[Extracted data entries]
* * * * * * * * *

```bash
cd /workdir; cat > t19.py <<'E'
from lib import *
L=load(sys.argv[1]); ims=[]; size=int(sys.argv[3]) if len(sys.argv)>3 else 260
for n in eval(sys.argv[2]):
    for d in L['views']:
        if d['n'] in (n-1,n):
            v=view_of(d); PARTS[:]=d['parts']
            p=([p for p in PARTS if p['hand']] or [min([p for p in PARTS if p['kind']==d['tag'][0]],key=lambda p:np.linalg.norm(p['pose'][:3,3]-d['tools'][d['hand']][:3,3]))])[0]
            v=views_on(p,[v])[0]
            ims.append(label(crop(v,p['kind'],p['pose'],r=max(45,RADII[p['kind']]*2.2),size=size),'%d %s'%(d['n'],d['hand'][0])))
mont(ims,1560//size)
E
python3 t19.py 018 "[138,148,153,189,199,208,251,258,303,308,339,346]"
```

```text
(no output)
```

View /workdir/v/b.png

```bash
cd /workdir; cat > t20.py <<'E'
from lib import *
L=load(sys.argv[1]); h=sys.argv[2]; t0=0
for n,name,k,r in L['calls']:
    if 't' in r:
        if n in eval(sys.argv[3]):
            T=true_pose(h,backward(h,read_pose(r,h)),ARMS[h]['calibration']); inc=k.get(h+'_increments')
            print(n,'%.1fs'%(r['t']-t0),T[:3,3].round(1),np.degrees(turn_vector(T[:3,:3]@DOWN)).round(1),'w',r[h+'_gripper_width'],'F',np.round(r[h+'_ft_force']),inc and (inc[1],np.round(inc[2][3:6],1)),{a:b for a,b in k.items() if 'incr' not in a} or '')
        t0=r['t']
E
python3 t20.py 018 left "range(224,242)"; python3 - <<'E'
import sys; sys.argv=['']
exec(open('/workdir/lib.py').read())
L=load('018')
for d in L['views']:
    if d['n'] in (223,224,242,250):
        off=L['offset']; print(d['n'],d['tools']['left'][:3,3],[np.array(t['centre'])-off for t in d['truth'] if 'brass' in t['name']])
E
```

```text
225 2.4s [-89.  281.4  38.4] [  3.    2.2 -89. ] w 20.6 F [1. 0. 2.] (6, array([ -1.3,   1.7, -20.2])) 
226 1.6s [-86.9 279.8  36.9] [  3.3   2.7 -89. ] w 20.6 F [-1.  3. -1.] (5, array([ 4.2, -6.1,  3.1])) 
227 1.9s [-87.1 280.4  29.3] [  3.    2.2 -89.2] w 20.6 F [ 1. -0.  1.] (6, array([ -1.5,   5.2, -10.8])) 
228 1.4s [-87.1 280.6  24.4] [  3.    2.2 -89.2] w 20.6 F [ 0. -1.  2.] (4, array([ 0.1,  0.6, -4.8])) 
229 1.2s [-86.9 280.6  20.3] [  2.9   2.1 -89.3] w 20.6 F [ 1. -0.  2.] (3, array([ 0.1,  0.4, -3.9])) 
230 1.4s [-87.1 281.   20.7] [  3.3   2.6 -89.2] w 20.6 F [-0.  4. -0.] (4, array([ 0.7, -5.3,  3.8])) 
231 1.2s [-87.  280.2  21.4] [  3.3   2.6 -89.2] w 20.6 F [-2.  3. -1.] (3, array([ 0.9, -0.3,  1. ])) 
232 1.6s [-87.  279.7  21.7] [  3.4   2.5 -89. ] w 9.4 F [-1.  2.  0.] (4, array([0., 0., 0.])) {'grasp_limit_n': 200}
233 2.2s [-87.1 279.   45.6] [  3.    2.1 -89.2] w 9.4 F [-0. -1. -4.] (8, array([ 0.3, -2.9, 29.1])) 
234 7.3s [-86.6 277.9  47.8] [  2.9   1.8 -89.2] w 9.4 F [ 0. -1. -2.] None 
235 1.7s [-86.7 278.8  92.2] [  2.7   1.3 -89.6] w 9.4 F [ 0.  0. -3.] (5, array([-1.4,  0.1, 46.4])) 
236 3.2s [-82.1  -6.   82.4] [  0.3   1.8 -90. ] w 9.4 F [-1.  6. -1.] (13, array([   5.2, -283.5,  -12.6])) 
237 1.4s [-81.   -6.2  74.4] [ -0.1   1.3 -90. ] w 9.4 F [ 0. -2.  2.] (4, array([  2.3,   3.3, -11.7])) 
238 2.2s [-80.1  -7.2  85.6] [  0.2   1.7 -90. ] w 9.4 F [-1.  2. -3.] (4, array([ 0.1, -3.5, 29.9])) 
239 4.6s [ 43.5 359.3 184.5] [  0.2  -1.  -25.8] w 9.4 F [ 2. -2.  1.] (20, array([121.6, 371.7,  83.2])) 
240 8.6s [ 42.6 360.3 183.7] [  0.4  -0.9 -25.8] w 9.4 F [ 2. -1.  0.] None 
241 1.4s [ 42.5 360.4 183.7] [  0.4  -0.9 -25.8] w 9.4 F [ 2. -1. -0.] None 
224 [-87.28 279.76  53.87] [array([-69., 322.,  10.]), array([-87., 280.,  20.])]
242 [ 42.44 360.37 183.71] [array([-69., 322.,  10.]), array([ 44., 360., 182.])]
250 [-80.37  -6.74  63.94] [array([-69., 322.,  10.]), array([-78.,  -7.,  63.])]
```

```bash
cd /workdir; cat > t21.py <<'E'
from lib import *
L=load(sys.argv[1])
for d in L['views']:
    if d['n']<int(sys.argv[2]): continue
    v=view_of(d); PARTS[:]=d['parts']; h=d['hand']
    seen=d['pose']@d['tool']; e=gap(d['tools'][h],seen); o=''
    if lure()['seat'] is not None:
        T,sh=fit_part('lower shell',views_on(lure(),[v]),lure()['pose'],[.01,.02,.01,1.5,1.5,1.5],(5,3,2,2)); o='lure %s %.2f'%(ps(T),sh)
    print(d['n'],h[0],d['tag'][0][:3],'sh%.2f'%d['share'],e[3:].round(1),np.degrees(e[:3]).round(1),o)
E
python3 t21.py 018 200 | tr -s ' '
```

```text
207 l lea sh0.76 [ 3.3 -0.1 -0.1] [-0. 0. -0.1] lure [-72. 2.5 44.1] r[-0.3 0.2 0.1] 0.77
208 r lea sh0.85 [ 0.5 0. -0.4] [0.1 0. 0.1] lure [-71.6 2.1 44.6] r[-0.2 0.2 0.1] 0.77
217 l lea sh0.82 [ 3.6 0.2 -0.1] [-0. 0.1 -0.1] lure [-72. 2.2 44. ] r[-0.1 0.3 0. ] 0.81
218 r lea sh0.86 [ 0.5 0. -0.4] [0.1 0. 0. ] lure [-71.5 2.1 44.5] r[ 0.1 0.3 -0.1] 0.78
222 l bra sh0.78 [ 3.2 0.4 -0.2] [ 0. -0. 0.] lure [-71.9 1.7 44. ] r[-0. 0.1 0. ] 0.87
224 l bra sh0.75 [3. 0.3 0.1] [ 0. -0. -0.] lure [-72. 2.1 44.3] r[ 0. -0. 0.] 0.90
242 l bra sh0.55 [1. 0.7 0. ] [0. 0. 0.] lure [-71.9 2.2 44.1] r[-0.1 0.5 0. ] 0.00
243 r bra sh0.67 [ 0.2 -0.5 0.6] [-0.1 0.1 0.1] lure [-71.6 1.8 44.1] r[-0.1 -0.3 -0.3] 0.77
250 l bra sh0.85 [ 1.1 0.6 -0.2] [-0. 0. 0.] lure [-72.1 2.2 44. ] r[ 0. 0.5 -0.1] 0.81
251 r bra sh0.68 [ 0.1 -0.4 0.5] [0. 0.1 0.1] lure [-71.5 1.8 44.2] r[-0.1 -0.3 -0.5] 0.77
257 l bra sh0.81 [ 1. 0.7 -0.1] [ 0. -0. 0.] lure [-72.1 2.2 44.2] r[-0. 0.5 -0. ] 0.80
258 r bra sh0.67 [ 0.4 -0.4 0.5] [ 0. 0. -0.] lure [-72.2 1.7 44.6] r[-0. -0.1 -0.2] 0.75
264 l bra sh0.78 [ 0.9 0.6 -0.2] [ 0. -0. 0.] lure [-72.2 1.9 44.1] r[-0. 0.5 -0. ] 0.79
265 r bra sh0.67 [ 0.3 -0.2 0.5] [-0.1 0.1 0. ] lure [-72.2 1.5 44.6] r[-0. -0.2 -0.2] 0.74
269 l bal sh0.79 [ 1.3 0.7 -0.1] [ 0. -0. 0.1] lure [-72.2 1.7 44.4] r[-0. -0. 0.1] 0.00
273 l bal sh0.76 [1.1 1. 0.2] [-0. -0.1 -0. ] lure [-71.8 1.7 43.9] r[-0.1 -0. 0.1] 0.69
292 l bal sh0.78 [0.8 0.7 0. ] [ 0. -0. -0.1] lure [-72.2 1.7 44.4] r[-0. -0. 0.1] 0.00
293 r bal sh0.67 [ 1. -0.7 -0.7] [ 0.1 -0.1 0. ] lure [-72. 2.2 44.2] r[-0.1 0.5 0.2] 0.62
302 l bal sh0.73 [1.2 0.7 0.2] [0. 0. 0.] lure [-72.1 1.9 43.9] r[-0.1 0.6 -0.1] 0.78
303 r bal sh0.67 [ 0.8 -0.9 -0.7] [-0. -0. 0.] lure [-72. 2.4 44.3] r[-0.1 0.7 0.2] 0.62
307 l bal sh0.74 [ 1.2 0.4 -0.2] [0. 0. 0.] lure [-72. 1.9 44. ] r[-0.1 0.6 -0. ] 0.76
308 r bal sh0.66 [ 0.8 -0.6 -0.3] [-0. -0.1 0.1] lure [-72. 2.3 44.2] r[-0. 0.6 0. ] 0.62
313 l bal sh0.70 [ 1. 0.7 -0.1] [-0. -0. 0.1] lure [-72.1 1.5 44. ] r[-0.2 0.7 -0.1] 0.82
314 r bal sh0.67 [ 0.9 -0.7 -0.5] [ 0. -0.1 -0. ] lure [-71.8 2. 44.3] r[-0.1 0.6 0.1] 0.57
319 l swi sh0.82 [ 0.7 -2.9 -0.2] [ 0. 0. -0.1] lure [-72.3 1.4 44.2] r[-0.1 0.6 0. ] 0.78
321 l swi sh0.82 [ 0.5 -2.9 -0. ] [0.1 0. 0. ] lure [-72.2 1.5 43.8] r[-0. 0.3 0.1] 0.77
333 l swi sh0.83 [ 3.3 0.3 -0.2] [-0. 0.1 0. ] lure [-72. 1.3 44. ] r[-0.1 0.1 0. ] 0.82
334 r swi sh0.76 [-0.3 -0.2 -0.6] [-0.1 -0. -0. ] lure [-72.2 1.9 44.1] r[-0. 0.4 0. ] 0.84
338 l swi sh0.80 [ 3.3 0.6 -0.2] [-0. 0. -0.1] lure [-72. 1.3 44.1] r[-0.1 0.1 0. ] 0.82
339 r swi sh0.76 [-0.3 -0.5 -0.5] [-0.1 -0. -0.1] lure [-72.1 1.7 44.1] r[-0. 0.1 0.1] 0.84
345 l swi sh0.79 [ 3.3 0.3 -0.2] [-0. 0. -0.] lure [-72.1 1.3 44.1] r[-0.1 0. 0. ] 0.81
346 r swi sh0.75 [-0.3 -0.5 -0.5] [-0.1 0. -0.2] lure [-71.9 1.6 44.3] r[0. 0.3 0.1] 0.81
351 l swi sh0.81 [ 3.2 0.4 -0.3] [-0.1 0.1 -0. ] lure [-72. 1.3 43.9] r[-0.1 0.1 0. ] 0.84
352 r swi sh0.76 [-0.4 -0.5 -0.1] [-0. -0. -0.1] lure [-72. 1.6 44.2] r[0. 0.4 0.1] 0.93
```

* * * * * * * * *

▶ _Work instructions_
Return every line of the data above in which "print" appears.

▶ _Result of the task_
            print(n,'%.1fs'%(r['t']-t0),T[:3,3].round(1),np.degrees(turn_vector(T[:3,:3]@DOWN)).round(1),'w',r[h+'_gripper_width'],'F',np.round(r[h+'_ft_force']),inc and (inc[1],np.round(inc[2][3:6],1)),{a:b for a,b in k.items() if 'incr' not in a} or '')
        off=L['offset']; print(d['n'],d['tools']['left'][:3,3],[np.array(t['centre'])-off for t in d['truth'] if 'brass' in t['name']])
    print(d['n'],h[0],d['tag'][0][:3],'sh%.2f'%d['share'],e[3:].round(1),np.degrees(e[:3]).round(1),o)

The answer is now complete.